The report discusses AOC applications in data centers and the computer industry (Ethernet, InfiniBand, PCIe and storage networks), along with digital signage; professional video, etc. (USB, HDMI, DisplayPort, and Thunderbolt). It also profiles leading branded AOC products including AOCs from 10Gtek, Hisense, InnoLight, Mellanox, Cisco, Intel, II-VI (Finisar), Amphenol, Fujitsu, Broadcom, Cosemi, Melanox, Cisco, Intel, Molex, Samtec and Siemon.

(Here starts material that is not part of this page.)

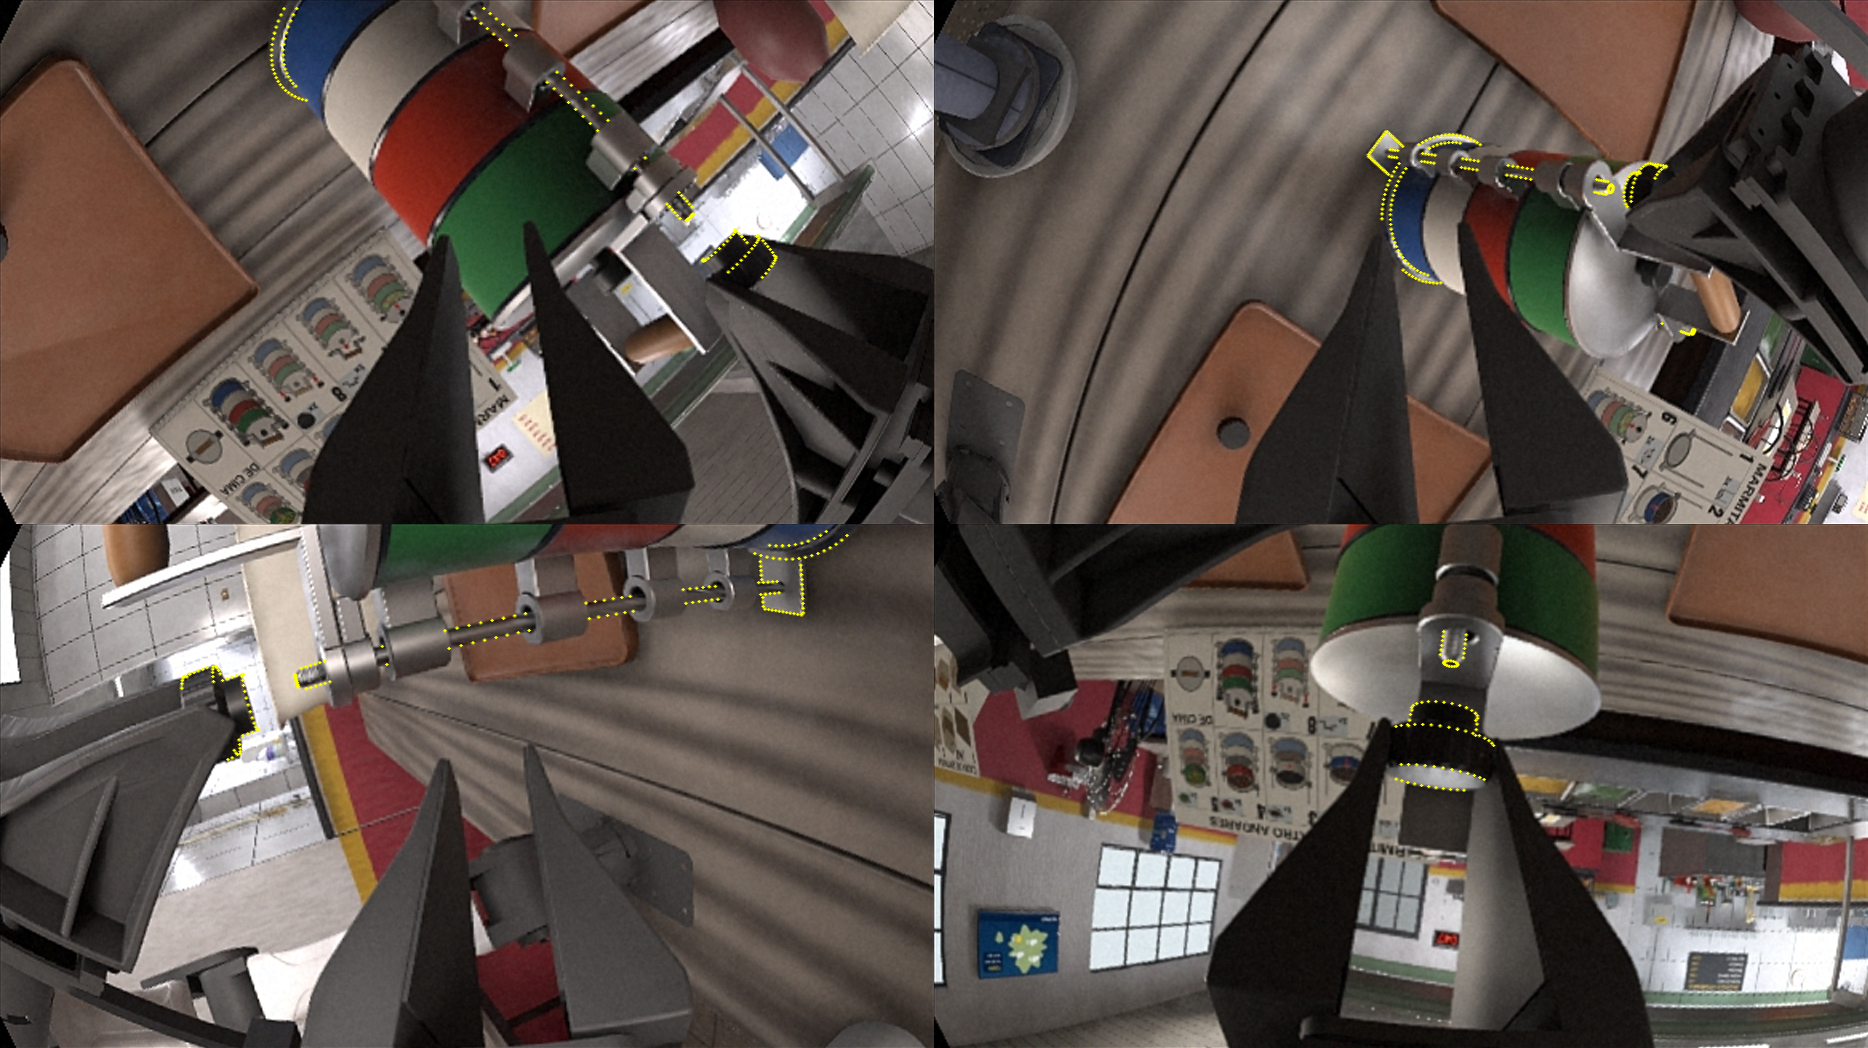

The report also provides coverage of the role of OEMs, retailers, distributors, and third-party (compatible) suppliers in the AOC supply chain. And, CIR has included an analysis of factors influencing AOC supply chains around the globe including in North America, Europe, Japan, and China.

The textual analysis in this report is shipped with a spreadsheet containing CIR’s five-year forecasts in volume and value terms. These forecasts include breakouts by cable length, data rate, MSA, type of fiber, etc. for data centers, computer industry applications and video/consumer applications.

From the report:

For many years, the AOC market has been dominated by Chinese manufacturers. Current geopolitical/COVID-19 related events seem certain to disrupt this situation.  AOC firms will begin reshoring AOC manufacturing in 2021 and will also move manufacturing to low labor cost nations such as India and Vietnam.  The Chinese domestic market is likely to be increasingly a captive of local Chinese AOC makers. Chinese data centers are strongly encouraged by government policy to buy from Chinese AOC suppliers.  By 2024, revenues from AOC sales in China will reach approximately $380 million

By far the largest segment of the AOC market will be the 200G and above segment, which is expected to reach $970 million by 2024.  However, if a technology breakthrough occurs that significantly reduces the cost of 200G/400G transceivers, this $970 million number may be reduced significantly.  Also, AOCs are a child of the pluggable optics revolution, but if the market moves towards on-board optics and co-packaged optics, AOCs may have reached the end of the road.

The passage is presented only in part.